To demonstrate the fit issues I am struggling with, I created a photo essay documenting the fit of the garment on my figure. I call the work "How to wear an ill-fitting 1932 Draped Wrap and Cape." See below.

Step one: After putting arm through sleeve, wrap sleeveless side of wrap toward left side. Feel remarkebly hopefully at how well shoulder darts lay across your right shoulder.

Step 2: gracefully wrap excess material from sleeve across front of body, tossing over your left should and wrapping behind neck. Worry about weird shifting of right arm sleeve and unsightly excess material gathering at neckline. Proceed with caution.

Step three: realize the wrap does not lay nicely over shoulder, and further realize that neckline includes gobs of excess fabric with nowhere to go. Stair long and hard at yourself in the mirror, play with options for more than half an hour, and finally decide that nothing about the draping is graceful.

Step four: experience extreme frustration that you do not look like beautiful pattern illustration. Come close to giving up all hope. Contort face in distress.

(Side note: Oddly enough, in trying to keep my face out of the self portrait wrap images, I managed to capture pictures that EXCLUSIVELY highlight my least favorite facial feature, my double chin. Ha. I suppose its karmic retribution for being vain about how I looked in the picture.)

UPDATE: In a fit of creativity today, I think I found a solution. I am converting this wrap into a stole of sorts. From what I can tell from a Google images search, a stole is sort of like a wrapped shawl, sometimes with loose sleeves and sometimes without. Well, I am making this a one-armed stole. Instead of tossing the front of the garment over my shoulder, I will instead gather it and weave it through a (yet to be constructed) fabric loop on the front of the wrap. I will pin a brooch on the loop, and call it a done deal. It will not be as warm as the draped wrap, since more of my neck and chest is showing. And it might not even look very 1932-ish any longer. BUT, my new draped stole does seem to fit my bust and give me a way to wear this expensive piece of wool, and those are good things.

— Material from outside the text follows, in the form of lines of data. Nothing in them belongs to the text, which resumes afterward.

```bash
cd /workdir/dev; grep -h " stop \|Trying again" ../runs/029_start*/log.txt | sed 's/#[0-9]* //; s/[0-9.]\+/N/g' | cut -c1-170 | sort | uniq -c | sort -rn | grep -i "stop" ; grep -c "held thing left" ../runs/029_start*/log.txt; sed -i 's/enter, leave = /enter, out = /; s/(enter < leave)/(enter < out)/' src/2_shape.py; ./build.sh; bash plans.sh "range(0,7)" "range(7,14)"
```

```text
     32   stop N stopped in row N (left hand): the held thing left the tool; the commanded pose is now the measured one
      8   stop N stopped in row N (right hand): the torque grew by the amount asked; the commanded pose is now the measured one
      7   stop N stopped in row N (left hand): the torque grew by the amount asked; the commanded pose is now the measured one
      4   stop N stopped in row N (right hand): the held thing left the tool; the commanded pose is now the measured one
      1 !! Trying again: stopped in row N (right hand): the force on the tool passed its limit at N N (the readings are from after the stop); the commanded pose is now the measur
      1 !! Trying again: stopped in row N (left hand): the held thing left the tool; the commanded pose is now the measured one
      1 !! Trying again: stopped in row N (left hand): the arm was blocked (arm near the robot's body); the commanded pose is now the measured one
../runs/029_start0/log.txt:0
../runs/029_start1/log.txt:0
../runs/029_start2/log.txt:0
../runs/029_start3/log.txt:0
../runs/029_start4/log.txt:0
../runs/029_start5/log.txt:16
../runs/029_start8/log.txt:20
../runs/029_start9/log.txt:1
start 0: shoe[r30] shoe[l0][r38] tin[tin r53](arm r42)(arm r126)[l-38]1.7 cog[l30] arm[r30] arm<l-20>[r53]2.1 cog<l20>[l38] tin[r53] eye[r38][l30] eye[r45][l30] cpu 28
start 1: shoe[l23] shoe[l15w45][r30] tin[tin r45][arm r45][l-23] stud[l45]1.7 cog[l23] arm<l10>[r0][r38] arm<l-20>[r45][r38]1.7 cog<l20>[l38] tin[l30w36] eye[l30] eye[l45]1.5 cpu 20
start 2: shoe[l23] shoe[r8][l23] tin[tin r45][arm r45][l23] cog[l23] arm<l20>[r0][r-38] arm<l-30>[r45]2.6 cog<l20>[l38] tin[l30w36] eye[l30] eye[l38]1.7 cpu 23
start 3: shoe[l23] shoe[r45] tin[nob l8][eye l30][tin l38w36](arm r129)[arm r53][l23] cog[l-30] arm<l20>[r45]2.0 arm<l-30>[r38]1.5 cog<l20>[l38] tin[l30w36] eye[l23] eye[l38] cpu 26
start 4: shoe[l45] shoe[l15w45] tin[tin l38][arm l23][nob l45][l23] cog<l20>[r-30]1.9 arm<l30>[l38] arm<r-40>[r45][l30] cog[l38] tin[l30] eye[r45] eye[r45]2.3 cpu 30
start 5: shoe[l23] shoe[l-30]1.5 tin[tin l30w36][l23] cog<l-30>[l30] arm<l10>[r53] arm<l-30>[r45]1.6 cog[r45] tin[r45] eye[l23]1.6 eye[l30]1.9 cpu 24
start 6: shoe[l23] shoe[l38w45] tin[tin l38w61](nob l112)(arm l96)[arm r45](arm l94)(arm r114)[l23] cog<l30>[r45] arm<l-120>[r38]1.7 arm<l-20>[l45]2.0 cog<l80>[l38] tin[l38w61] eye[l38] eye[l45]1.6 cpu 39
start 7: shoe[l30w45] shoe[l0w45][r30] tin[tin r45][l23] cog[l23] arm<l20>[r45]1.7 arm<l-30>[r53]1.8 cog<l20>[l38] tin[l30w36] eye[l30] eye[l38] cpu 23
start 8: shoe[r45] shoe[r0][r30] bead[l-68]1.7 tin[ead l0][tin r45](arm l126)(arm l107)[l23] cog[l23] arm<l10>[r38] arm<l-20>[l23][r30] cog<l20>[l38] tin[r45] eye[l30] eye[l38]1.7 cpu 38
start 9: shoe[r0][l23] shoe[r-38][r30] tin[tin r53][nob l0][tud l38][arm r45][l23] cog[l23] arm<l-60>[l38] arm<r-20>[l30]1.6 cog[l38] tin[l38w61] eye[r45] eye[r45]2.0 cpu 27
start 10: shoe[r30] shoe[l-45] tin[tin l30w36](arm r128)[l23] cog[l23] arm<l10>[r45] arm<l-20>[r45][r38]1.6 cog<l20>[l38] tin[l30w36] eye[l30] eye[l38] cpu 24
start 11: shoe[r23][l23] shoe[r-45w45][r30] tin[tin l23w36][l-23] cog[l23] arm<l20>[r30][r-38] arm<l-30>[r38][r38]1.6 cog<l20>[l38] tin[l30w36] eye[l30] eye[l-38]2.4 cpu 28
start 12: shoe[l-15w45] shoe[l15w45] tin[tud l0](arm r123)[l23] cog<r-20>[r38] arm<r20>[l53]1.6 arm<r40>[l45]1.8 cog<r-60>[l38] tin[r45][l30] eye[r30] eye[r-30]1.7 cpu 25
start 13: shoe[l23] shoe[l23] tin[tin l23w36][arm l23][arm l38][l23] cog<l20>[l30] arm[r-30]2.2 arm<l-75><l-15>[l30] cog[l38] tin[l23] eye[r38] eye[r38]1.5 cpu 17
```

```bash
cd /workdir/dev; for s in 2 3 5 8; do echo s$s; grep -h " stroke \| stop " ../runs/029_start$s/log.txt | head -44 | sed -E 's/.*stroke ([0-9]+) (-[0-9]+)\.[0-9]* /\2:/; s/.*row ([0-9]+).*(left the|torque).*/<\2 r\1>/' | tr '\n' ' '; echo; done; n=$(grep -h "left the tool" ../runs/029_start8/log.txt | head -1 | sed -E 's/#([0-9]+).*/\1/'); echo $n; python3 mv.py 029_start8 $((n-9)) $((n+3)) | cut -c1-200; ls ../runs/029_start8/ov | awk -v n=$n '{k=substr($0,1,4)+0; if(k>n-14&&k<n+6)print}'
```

See my smile in comparison to the earlier contortion of distress? I am pleased to find a solution.

Kate's One-armed 1932 Draped Stole: a (better) work in progress.

6 comments:

Anonymous said...

OH NO!!! This pattern is not for sale on their site. And now that I've seen it, I simply must have it! It's adorable!

ps
As always, you work it out in the end with Decades of Style patterns, don't you? Cute cape! I like the final result.

Kate said...

It is a LOVELY pattern, isn't it. The good news is that I see it available from another retailer online here http://www.fabricsandbuttons.com/Merchant2/merchant.mvc?Screen=PROD&Store_Code=WSS&Product_Code=DrapeWrap. If you order it in a size D, can I borrow it? :) I think I need a larger size.

Myra said...

Much better, the end result. You are larger busted than me, but I have big shoulders for my size with roundness and everything makes me look top-heavy. I do like it as you fixed it. Good choice of colors, too.

Anonymous said...

You might try to make it in a softer fabric. Looks like yours is a rather stiff wool. Try cashmere or maybe even a stretch bamboo to give you more drape.

But also adaptaed very cute.

Anonymous said...

the fabric is to thick to drape around your body , you need to buy something similar but much softer and drappier for that to work . go on line to buy that ... i hate to see a good idea go to waste .

Kate said...

In the end, I think the cut of the pattern and the shape of my body doomed the pattern more than my fabric choice. I had a thin, soft wool with a very gentle hand - I purchased the fabric at one of the best fabric stores I have ever been to - Elfriede's Fine Fabrics in Boulder - with Elfriede herself and the pattern in hand. We choose this fabric especially for the drape and warmth combo. It really was less an issue of fabric drape and more an issue of cut. Thank you for the suggestions, comments, and moral support. I gave the cape to my much smaller mother and she wears it well.